このウィンチェスター家の建物も幽霊が出没すると言われている。

用語[編集]

日常的に人のに関わっている病院や、関係者の事故死・殺害・自殺など死を伴う事件があった(あるいはあったとされる)ビル・工場、その他公共施設では心霊現象が起こるとされる場合があり、建設工事中に作業員が事故死した後に完成した建物にも同様の噂が立つこともある。広義にはこれらの場所を「幽霊屋敷」に含んでいる。

ただし「屋敷」といえば一般に、居住者がいて日常生活の場になっている建物(住宅)を示すので、「幽霊屋敷」といえば狭義には心霊現象が起こる住宅を指す。

概説[編集]

幽霊が出没するとされる建物は世界各地に存在している[1][2]。イギリスのボーリー司教館(en:Borley Rectory)、ロンドン塔ヘンリー8世の王宮であるハンプトン・コート・シャー宮殿キラキー邸、バークリー・スクエア50番地、アメリカ合衆国のウィンチェスター・ミステリー・ハウスマダム・ラローリー邸などが特に有名である[3]。また米国のホワイトハウスにも幽霊がいくつか出没すると長らく噂されている(後述)[4]

幽霊が出没することを英語では「ホーンテッド」と言い、幽霊が出没する建物は「ホーンテッド・ハウス」「ホーンテッド・マンション」などと言う。イギリスでは、今日でも幽霊が現れる建物が多数存在しており、歴史的に由緒がある建物などでは、歴史上の人物が幽霊として現れることがある[5]。イギリス人たちは、無類の幽霊好きで、自分の家に幽霊が出ることを自慢しあう[6]。幽霊ファンのような層が存在し、幽霊見学ツアーなどが行われている[7][8]。近代の心霊研究もイギリスを中心に発展した[9]が、その理由は、ひとつには、イギリス人の気質が知的な探究心旺盛なため、幽霊が現れるとされれば、それを怖がったりせず、積極的に知的に調べてみたがるため、とも言われている[10][9]

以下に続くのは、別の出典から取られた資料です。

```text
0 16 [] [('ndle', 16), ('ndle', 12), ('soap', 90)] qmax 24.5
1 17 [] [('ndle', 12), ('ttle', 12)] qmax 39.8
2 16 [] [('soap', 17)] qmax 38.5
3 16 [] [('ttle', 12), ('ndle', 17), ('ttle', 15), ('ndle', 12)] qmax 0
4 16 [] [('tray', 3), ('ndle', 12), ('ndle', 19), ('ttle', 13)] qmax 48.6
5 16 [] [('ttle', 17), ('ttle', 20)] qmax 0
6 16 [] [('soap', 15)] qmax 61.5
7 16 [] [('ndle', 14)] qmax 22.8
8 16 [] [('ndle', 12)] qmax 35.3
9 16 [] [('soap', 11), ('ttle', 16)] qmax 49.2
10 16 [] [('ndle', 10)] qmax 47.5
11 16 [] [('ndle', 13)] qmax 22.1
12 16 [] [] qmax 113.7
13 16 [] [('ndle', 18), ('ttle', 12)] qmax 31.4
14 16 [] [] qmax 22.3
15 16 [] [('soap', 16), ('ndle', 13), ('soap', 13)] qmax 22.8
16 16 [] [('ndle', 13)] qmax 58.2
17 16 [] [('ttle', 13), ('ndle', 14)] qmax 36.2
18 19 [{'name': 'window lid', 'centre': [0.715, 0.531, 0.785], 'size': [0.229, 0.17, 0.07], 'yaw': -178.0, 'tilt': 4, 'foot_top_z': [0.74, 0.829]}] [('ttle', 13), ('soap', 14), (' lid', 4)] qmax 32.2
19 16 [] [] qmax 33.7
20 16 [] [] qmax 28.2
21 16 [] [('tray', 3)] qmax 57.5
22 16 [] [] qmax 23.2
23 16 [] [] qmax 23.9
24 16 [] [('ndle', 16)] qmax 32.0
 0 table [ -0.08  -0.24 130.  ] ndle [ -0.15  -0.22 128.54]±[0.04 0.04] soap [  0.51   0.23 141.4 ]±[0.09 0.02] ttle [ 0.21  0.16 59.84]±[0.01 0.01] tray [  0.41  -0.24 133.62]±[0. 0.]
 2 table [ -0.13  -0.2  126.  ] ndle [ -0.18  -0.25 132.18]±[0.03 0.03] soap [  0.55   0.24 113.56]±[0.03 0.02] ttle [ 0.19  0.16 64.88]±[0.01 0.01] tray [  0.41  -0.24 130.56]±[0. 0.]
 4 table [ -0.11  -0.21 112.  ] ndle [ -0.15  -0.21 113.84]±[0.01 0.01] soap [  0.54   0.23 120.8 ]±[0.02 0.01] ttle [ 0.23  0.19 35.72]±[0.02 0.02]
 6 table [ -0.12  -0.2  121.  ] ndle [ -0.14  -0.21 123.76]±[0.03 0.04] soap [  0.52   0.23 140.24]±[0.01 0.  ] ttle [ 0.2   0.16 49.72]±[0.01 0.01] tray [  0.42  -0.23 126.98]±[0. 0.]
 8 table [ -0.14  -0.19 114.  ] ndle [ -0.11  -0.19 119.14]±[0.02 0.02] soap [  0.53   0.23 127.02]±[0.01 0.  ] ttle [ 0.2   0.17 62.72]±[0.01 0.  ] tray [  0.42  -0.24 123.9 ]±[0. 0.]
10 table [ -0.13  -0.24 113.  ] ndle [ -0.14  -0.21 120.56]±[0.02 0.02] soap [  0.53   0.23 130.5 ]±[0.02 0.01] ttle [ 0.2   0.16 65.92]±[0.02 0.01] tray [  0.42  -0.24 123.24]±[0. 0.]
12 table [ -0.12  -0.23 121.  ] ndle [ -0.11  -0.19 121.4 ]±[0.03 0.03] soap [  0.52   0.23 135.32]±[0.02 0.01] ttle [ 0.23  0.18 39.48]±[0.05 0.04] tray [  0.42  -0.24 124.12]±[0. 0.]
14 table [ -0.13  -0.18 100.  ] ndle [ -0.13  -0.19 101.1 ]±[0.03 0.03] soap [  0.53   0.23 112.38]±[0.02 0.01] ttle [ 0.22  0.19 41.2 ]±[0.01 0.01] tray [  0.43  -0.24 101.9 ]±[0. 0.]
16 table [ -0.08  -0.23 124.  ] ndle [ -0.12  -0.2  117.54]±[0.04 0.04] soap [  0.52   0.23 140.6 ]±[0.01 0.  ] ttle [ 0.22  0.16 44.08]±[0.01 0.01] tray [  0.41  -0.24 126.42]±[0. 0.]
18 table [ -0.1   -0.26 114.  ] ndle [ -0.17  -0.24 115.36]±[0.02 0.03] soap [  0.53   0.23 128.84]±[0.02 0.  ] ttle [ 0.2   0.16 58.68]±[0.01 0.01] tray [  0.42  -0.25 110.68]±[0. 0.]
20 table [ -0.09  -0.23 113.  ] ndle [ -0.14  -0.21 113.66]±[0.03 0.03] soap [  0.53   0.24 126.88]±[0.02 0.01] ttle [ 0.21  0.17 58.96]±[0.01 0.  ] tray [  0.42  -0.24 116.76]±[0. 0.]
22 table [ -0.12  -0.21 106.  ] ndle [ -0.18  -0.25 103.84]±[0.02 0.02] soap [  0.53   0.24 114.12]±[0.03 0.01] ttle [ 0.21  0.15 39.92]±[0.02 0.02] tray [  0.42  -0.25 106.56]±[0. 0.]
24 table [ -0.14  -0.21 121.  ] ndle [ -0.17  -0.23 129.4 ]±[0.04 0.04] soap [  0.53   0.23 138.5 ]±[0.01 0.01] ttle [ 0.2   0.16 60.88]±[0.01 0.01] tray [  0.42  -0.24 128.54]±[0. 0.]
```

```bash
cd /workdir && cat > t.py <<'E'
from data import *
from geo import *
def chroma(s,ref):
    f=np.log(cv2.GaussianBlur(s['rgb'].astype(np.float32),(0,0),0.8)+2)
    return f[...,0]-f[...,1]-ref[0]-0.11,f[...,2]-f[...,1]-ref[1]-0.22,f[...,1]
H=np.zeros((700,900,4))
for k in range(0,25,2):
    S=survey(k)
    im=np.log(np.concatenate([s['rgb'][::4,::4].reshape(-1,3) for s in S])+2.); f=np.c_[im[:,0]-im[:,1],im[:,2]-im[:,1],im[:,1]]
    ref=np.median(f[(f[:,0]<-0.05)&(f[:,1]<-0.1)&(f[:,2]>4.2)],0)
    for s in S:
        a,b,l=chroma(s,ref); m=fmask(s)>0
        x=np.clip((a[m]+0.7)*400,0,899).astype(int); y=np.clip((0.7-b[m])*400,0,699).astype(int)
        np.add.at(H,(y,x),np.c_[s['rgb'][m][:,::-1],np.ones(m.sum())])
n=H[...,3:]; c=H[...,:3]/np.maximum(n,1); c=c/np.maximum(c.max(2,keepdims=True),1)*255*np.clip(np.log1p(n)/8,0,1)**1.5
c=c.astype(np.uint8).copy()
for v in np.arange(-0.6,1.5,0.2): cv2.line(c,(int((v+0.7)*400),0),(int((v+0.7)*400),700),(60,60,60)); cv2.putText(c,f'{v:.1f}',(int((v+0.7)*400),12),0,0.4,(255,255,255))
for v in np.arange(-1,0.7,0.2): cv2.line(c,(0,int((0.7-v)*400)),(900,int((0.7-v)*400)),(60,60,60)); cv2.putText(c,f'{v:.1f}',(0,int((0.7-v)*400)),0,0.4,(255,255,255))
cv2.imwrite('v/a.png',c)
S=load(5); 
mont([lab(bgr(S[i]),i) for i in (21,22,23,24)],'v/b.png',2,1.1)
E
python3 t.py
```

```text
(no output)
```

幽霊を自分の目で見てみたいと思っているイギリス人も多いので、イギリスでは幽霊が出るとの評判が高い住宅・物件は、通常の物件よりもむしろ高価で取引されていることもある[11]日本では、幽霊が出る建物となると、悪い噂になるなどと考えて、ひた隠しにしようとしてしまう傾向がある[12]のとは、対照的である。[13]

日本でも超常現象が起きるとされる廃病院や廃屋などが注目を浴びる事があり、怖い物見たさで現地を訪れる人々もいる。ただし、個人や法人の所有地・所有物であり、そうした場所に無許可で侵入するのは法的には違法行為ともされ、また管理や手入れが悪い所であれば事故につながる恐れもあるので、面白半分の探訪は諌められることもある。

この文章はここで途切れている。